Doctors resuscitated her, but decided her only hope for survival was a heart transplant, despite the many risks.

“She was a very sick girl, about as sick as you can get,” said Dr. Leslie Smoot, the pediatric cardiologist at Children’s who cared for Ms. Brennan until she transitioned to Brigham & Women’s two years ago.

Smoot said that when Ms. Brennan awoke after the operation, she communicated using sign language she had learned from an aunt. In time, she was eating and speaking normally.

“Children on average are more resilient, but Joni’s recovery was really something,” Smoot said, adding that credit was due to the faith and support of her “amazing” family.

“They’re like corks, they float,” she said, “and they just wrapped themselves around her.” Through years of often-painful procedures and ever-changing medications, Ms.
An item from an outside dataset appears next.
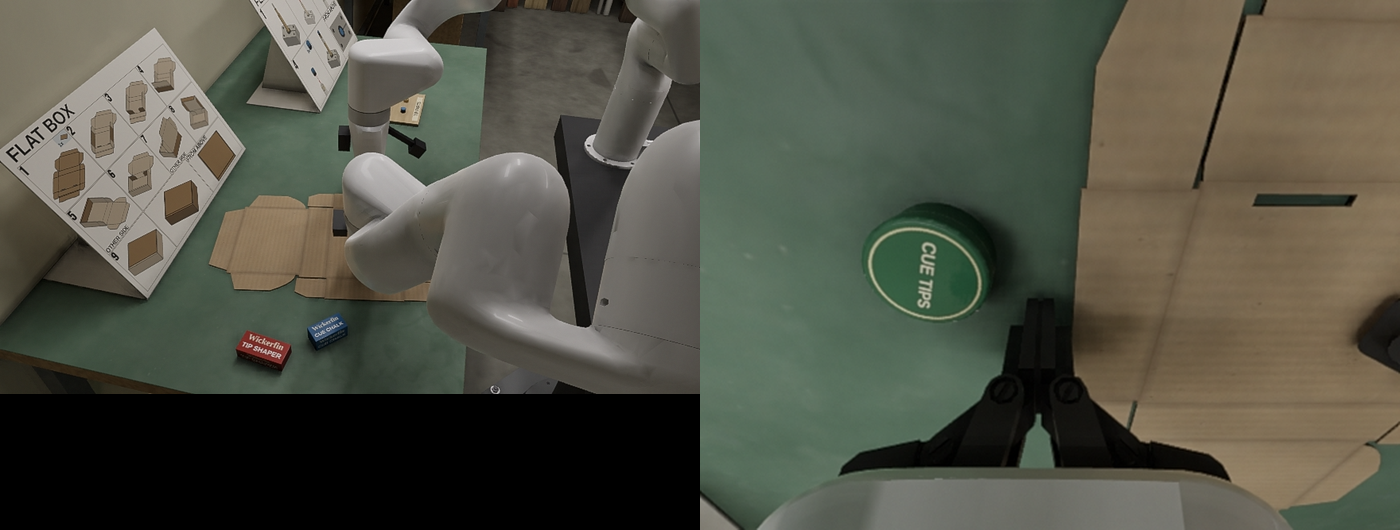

Brennan remained “a quintessential optimist” and a “total trouper,” Smoot said.


She added that Ms. Brennan was “just so graceful in the way she handled any struggles.”

Ms. Brennan had “gorgeous long red hair,” Smoot said, and she appeared at Children’s Hospital one day with it cut off after donating it to a cancer patient.

“She was always doing things like that,” Smoot said. “She had the best attitude. You couldn’t help but love her.”

In 2009, the year Ms. Brennan graduated from Quincy High School, the Patriot Ledger featured her in a series that highlighted the achievements of local women.

“I like to think of myself as a normal kid,” Ms. Brennan said in a video created for the series.

The transplant “changed my life dramatically,” she said. “I look at life differently from my other friends. I’m grateful for everything. I enjoy life. I don’t let things bring me down.”

In third grade, Ms. Brennan began attending a program at the Germantown Neighborhood Center in Quincy, a branch of the South Shore YMCA. It was a big step for her mother, who had “wanted to keep her safe in a bubble,” because it was critical that Ms. Brennan avoid catching germs and taking health risks.

However, her mother said, “We’d saved her so she could live. And Joni just embraced life.”

Kathy Quigley, the center’s executive director, said Ms. Brennan was “beautiful and vibrant and healthier looking than anyone.” Over the years Ms. Brennan became integrally involved as a camper, then a volunteer baby sitter, a peer leader, and a head counselor.


“She was so positive and a terrific leader,” Quigley said. “The kids just loved her.”

When Ms. Brennan got her driver’s license, she drove to the center and insisted on taking Quigley for ride around the neighborhood. After her high school graduation, Ms. Brennan showed up in her cap and gown so that her mother, who now works at the center, could photograph her with program staff and participants.

“She was so much fun, she loved to have a good time,” said Carina Daniels, a friend from Quincy who accompanied Ms. Brennan on outings to Nantasket Beach and their favorite restaurants, including Grumpy White’s and La Paloma.

Daniels added that she “never knew anyone who loved her siblings the way Joni did.”

Ms. Brennan’s younger sister, Patricia, said she was “always looking out for me, always driving me places, and never complaining, not ever.”

“She made every situation, a good one or a bad one, so much better,” the Quincy resident said.

Ms. Brennan was the peacemaker during the sisters’ disputes, Diana said. “She was the happiest kid ever, and so loving,” she said. “If you ran out for 10 minutes, she’d make you feel so happy to be back home.”

Their mother said an October memorial service was attended by an “outpouring of people,” including many who said Ms. Brennan “always made them feel as though they were the most important person in the room.”


“I know mothers always say this, but she really was such a beautiful girl, and such a pure soul. She was a gift.”